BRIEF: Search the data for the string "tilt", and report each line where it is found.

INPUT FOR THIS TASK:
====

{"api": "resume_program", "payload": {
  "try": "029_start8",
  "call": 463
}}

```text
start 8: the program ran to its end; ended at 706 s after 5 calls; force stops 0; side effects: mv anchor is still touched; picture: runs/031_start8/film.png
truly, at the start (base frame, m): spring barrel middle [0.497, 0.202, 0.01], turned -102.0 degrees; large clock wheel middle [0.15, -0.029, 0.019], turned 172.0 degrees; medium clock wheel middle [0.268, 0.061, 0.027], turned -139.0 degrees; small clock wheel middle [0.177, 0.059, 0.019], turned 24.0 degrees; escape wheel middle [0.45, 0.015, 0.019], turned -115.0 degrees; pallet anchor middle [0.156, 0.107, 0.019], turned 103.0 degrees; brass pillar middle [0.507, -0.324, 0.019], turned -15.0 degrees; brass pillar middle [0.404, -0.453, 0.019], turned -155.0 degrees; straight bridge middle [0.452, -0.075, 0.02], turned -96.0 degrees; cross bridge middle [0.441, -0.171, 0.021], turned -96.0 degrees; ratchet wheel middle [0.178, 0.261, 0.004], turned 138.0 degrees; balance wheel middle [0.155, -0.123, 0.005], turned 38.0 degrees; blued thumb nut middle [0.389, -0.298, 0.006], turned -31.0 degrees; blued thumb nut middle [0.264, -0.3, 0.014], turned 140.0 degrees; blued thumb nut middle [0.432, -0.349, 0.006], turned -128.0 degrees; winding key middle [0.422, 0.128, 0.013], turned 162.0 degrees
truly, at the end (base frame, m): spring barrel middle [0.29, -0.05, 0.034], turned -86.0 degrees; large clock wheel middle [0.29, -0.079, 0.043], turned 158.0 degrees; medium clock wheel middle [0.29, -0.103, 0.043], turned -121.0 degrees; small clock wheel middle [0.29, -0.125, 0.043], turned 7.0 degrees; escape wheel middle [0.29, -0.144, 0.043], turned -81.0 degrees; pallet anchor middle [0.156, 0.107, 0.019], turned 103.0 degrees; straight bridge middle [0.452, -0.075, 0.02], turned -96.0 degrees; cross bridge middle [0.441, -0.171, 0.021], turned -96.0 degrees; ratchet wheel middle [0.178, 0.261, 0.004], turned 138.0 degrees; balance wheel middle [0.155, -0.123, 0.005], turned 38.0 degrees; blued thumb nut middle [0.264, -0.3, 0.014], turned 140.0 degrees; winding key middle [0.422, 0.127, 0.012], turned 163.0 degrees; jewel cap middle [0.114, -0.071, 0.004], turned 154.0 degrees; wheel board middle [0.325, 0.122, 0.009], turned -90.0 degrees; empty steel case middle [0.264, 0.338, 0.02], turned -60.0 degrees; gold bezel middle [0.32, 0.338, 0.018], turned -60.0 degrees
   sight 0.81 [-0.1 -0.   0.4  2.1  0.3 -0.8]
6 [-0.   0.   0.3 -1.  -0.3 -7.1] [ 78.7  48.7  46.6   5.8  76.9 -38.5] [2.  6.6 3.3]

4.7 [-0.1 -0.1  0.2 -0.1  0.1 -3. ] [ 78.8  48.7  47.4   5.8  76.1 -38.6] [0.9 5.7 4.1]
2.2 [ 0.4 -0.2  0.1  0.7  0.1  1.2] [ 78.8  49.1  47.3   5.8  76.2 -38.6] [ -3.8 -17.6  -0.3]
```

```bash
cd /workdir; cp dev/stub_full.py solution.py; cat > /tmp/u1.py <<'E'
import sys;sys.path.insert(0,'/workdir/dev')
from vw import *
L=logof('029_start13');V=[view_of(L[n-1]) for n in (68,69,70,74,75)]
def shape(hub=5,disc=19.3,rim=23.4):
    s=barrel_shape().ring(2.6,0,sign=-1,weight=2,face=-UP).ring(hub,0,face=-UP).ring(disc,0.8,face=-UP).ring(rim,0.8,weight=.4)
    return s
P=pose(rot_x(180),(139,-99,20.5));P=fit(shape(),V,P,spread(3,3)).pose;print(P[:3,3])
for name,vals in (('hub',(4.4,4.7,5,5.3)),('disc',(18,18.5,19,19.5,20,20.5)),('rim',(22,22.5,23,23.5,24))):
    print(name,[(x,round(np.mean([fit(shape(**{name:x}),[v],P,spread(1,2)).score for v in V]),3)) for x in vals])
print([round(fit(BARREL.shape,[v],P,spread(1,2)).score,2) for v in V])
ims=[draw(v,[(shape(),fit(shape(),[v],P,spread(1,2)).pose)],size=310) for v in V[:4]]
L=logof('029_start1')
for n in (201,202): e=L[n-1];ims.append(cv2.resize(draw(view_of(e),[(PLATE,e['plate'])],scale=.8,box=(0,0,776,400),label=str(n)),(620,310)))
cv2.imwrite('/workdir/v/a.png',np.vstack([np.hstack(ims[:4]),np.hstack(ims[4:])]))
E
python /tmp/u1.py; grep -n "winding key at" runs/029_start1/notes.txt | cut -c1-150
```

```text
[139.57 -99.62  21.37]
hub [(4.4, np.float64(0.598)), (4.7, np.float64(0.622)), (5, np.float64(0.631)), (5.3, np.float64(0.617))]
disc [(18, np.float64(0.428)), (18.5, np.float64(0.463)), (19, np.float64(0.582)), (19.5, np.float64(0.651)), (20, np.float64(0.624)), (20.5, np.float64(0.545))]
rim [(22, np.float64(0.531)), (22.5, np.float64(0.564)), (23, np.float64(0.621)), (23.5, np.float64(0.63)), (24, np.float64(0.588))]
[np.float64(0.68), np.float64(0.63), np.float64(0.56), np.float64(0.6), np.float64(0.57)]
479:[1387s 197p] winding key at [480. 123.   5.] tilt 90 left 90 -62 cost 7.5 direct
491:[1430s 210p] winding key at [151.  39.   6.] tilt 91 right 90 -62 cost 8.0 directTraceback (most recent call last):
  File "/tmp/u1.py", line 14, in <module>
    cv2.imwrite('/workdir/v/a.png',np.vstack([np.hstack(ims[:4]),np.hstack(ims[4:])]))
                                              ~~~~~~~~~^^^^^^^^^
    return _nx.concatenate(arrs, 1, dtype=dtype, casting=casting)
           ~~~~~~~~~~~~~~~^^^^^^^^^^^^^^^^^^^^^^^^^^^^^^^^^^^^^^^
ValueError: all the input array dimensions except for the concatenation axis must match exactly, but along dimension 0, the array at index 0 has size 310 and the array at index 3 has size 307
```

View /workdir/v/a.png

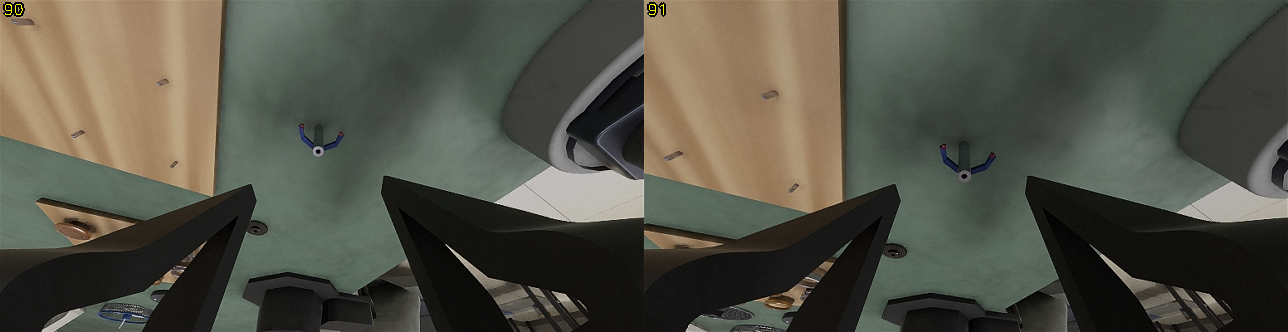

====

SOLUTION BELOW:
479:[1387s 197p] winding key at [480. 123.   5.] tilt 90 left 90 -62 cost 7.5 direct
491:[1430s 210p] winding key at [151.  39.   6.] tilt 91 right 90 -62 cost 8.0 directTraceback (most recent call last):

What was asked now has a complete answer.